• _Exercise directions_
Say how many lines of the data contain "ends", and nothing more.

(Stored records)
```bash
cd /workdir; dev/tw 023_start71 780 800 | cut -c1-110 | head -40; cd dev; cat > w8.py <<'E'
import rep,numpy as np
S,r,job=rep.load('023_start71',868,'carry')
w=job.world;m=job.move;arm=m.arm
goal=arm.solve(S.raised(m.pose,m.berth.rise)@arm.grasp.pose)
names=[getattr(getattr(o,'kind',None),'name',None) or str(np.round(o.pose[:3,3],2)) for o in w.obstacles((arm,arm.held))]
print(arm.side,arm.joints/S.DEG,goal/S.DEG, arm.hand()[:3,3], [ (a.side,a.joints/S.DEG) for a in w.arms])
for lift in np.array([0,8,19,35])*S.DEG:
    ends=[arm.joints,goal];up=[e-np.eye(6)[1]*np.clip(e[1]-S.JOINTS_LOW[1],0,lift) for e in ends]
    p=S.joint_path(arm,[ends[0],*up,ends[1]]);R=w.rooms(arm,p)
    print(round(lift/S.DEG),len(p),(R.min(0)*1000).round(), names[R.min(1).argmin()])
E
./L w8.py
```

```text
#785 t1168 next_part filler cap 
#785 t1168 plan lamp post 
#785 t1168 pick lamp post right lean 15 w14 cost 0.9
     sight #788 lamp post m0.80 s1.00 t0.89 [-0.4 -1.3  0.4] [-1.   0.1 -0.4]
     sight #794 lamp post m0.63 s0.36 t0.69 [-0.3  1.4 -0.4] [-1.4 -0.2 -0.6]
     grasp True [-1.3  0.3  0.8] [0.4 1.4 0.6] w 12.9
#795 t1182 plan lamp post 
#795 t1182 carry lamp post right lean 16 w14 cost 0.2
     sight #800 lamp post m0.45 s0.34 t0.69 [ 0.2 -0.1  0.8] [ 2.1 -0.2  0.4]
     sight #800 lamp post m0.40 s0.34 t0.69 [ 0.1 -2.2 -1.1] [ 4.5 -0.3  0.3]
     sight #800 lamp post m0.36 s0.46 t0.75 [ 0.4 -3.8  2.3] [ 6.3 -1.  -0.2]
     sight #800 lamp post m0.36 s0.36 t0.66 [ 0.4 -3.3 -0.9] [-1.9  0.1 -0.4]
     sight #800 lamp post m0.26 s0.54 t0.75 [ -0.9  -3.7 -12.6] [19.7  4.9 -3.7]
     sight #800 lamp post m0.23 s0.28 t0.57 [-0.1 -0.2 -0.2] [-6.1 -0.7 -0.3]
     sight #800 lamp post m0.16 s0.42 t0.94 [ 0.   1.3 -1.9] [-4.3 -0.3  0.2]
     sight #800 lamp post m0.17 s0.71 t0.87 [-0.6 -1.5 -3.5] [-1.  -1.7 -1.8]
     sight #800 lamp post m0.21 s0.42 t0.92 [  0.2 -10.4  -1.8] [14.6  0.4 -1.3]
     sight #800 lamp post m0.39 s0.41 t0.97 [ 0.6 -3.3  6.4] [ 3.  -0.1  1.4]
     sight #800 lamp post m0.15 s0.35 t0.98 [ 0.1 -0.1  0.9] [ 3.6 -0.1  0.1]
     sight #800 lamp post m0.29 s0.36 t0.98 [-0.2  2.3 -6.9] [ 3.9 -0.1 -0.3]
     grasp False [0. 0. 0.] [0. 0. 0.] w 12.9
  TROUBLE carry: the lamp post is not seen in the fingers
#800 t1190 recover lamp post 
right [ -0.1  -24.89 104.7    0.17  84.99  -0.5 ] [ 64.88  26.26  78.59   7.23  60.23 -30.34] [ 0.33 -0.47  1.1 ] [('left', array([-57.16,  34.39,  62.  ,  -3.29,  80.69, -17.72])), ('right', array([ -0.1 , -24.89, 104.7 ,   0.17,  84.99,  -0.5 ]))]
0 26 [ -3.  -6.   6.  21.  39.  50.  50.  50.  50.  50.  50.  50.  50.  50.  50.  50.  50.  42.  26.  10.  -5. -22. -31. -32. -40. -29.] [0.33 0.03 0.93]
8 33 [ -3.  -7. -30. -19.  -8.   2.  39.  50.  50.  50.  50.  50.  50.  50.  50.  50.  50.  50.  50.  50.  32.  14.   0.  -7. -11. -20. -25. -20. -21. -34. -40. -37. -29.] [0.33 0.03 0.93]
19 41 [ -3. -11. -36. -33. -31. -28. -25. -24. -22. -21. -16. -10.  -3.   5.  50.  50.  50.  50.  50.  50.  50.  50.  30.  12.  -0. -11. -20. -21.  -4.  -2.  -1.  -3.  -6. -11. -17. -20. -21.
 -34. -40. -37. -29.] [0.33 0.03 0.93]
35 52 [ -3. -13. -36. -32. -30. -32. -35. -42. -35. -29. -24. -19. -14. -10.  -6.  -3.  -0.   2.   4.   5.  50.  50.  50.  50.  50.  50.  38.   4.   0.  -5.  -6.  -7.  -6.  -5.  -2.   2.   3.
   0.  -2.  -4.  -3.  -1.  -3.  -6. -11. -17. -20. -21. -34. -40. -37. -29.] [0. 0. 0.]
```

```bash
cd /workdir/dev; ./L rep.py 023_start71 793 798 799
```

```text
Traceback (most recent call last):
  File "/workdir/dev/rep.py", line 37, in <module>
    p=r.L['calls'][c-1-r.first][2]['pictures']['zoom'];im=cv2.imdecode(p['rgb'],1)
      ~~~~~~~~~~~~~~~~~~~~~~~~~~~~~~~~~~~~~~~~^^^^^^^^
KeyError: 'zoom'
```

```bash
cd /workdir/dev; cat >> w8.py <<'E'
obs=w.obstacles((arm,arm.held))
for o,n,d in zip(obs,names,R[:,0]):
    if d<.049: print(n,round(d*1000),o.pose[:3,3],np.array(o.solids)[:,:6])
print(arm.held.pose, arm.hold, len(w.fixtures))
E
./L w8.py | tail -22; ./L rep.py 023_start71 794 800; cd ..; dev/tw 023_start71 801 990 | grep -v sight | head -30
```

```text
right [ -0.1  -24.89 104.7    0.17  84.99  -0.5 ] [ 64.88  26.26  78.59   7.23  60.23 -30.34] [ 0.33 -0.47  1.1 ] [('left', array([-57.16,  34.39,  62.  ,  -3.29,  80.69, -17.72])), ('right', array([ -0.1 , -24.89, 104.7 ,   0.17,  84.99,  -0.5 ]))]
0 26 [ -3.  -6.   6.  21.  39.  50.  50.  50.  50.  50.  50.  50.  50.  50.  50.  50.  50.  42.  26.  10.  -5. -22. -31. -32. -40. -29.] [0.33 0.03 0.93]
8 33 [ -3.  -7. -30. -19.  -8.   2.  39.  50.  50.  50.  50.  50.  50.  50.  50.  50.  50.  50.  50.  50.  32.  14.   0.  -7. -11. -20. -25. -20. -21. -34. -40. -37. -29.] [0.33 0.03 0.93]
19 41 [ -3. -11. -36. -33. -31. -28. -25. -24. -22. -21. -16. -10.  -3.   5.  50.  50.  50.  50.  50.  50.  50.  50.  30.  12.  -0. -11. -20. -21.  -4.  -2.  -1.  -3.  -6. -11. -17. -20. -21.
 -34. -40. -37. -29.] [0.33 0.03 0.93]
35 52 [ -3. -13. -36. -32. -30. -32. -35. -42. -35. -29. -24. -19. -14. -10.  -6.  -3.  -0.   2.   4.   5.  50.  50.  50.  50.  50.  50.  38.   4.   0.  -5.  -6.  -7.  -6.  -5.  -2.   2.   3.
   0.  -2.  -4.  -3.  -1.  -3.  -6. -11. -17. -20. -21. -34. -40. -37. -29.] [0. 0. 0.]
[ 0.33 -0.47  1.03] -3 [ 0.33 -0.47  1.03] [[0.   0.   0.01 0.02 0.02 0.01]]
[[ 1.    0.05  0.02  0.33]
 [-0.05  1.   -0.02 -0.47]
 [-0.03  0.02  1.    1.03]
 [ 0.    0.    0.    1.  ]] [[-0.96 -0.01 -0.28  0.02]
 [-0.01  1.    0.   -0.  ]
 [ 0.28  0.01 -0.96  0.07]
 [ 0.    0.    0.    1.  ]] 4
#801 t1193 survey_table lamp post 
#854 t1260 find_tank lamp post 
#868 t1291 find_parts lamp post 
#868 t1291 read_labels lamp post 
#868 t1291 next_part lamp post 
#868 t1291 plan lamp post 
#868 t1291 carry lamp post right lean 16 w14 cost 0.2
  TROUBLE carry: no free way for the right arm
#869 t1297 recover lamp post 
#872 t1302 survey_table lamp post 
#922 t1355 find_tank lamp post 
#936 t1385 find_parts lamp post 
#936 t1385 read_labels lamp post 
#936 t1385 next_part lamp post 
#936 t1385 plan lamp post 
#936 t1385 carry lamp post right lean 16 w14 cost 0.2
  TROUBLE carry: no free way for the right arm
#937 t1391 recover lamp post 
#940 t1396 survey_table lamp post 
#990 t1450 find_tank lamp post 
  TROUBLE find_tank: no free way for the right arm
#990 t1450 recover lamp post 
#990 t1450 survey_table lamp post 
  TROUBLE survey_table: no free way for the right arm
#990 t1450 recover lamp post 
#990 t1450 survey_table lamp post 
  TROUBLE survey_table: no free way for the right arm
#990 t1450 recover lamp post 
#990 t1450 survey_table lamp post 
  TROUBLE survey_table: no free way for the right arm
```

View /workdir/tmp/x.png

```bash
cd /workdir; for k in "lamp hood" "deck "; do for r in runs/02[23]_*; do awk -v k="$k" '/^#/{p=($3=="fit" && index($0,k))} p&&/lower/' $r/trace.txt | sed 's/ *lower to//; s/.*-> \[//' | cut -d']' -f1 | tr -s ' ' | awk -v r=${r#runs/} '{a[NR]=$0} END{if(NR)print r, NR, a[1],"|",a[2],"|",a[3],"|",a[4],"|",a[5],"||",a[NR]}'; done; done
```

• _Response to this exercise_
2